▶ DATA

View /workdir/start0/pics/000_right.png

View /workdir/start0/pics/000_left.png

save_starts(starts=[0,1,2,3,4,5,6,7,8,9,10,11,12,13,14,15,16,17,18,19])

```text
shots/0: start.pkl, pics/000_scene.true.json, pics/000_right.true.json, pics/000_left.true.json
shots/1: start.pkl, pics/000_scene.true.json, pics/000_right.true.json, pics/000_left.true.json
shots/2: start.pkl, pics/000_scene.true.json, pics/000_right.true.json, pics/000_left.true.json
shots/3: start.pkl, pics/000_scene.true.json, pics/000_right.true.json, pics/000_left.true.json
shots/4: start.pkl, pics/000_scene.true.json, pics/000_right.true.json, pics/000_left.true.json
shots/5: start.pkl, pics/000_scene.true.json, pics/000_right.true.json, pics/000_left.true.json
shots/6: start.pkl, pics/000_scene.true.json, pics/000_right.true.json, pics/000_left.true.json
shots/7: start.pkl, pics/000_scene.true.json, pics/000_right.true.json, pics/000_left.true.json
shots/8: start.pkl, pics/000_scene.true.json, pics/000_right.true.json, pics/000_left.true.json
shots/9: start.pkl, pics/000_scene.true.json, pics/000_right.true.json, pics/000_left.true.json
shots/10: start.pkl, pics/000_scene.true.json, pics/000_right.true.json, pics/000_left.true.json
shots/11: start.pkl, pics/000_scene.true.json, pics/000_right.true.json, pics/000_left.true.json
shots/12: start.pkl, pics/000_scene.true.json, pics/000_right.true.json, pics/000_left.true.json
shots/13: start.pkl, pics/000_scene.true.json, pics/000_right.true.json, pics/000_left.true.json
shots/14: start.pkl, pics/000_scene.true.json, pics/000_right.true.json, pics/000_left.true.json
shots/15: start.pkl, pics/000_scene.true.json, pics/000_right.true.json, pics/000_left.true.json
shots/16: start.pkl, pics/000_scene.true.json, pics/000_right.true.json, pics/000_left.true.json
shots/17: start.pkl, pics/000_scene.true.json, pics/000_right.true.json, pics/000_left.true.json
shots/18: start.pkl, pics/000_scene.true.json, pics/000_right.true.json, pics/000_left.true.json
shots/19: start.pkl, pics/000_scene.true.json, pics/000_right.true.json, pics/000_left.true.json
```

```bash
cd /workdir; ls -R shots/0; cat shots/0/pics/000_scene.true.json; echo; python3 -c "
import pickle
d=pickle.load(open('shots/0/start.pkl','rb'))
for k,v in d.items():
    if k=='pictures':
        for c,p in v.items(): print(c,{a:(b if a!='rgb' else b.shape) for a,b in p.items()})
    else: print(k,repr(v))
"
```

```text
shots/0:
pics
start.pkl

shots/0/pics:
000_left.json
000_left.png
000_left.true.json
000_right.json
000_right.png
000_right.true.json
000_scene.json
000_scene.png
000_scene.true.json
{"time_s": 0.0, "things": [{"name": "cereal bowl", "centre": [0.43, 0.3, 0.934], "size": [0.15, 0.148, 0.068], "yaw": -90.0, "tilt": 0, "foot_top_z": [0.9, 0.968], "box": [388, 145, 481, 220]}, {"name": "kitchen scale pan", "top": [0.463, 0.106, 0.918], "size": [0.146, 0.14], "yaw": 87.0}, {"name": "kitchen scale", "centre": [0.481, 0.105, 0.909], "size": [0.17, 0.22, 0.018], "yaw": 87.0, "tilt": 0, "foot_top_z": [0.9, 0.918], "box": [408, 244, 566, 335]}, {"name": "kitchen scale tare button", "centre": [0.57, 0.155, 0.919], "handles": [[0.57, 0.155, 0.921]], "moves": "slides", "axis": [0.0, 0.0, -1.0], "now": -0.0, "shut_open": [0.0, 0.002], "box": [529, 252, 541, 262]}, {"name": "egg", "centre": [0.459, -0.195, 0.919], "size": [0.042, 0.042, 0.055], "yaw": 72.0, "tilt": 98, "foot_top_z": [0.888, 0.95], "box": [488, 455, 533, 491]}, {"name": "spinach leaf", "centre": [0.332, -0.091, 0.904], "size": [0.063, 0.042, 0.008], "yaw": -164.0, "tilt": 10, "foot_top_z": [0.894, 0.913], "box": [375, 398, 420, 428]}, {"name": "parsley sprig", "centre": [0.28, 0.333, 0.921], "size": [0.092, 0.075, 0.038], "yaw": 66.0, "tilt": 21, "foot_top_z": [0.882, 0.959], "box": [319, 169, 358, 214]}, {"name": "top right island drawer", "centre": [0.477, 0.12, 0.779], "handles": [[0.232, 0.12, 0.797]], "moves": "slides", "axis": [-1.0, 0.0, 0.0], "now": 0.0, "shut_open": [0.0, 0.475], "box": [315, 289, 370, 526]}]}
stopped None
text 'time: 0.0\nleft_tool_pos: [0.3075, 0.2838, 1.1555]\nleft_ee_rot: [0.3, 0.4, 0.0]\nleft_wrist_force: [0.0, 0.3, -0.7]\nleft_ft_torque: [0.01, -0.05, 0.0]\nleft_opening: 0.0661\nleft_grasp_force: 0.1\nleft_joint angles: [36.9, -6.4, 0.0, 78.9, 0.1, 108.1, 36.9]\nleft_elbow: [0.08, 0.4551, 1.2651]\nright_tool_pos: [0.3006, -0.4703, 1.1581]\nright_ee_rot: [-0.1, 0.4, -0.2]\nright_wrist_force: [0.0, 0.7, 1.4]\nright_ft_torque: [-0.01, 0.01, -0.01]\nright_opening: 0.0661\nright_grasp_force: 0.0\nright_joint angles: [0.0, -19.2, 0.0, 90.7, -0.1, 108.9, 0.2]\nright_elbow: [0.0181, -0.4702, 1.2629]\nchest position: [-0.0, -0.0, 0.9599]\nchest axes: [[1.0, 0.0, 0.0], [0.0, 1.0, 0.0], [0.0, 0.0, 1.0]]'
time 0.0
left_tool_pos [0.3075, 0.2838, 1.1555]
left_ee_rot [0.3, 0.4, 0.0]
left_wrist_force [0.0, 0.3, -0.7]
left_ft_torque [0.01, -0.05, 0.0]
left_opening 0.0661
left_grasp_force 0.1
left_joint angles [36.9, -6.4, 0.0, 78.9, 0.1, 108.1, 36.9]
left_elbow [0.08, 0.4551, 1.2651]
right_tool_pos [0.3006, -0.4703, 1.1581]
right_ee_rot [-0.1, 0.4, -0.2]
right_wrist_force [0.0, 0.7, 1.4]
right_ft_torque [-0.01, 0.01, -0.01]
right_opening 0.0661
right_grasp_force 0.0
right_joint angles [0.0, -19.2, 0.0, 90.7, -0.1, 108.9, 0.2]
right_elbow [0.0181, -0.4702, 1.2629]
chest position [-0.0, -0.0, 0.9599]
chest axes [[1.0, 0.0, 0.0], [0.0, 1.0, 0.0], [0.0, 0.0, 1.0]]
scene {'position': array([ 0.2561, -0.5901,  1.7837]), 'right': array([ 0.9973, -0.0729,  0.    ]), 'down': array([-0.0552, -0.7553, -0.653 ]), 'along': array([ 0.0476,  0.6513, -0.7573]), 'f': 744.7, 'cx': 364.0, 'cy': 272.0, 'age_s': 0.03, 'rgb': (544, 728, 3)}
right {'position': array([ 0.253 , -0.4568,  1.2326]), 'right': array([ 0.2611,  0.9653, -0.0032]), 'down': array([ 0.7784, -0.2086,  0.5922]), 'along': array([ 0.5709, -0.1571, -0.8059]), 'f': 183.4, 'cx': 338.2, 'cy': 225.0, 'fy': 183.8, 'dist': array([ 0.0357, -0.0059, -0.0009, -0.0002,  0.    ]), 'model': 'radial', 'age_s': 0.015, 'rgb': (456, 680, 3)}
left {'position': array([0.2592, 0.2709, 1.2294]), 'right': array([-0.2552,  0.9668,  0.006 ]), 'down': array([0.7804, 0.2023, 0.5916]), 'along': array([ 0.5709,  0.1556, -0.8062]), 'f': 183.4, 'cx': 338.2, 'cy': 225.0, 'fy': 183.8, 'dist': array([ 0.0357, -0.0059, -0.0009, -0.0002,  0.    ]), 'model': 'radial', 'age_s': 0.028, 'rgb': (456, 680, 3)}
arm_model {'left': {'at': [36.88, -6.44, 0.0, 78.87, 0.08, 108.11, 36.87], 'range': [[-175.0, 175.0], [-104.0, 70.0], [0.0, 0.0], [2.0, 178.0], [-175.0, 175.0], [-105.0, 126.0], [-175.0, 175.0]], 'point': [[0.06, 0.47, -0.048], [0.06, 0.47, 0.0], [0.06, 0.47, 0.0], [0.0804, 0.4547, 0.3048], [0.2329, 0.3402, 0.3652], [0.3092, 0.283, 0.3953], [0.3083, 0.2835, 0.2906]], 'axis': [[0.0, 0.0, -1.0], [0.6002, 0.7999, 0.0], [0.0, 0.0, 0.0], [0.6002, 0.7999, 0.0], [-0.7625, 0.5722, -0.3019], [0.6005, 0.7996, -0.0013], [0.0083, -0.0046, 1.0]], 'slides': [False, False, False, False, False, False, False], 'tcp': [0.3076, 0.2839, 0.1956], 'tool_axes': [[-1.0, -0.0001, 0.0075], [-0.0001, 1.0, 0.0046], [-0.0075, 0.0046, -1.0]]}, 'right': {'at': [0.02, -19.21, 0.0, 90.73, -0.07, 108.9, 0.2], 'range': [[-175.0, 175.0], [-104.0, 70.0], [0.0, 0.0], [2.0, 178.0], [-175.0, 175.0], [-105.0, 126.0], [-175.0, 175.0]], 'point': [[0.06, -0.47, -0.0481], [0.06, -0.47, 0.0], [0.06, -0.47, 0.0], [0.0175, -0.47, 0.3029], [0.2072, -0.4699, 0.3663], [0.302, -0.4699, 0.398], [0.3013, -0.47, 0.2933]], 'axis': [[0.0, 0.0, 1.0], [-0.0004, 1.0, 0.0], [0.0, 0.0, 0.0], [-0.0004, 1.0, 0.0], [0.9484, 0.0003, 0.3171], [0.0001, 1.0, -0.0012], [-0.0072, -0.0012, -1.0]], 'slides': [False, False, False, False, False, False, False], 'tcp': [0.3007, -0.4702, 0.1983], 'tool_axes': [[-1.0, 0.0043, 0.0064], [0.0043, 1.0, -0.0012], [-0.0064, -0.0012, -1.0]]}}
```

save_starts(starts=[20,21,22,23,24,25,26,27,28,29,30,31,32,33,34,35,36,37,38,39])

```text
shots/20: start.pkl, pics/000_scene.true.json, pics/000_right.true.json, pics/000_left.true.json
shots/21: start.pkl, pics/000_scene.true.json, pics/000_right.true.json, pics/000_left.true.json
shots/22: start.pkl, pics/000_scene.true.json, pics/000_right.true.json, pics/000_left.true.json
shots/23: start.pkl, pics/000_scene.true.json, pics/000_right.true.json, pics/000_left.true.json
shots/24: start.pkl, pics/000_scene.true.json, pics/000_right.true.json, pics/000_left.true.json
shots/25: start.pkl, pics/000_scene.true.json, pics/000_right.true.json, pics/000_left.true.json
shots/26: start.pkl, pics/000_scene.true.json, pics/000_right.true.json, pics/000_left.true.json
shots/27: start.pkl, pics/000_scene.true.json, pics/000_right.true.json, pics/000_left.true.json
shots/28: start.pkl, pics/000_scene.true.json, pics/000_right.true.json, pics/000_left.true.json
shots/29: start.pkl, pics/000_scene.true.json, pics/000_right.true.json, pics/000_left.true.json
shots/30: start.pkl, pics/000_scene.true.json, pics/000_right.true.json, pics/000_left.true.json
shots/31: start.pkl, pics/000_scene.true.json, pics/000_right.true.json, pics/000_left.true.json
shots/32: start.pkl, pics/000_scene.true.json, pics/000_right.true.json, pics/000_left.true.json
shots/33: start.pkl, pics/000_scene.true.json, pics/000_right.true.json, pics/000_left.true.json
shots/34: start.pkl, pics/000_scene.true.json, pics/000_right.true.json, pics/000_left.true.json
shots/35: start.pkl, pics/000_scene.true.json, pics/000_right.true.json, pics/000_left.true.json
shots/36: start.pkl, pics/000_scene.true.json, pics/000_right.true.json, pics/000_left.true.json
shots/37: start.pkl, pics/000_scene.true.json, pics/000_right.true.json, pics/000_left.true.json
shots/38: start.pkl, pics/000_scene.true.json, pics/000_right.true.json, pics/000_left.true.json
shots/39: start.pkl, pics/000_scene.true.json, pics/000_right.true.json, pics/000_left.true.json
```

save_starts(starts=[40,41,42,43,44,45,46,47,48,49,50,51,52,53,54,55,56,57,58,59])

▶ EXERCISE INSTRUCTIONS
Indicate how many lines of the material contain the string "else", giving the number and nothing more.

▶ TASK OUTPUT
2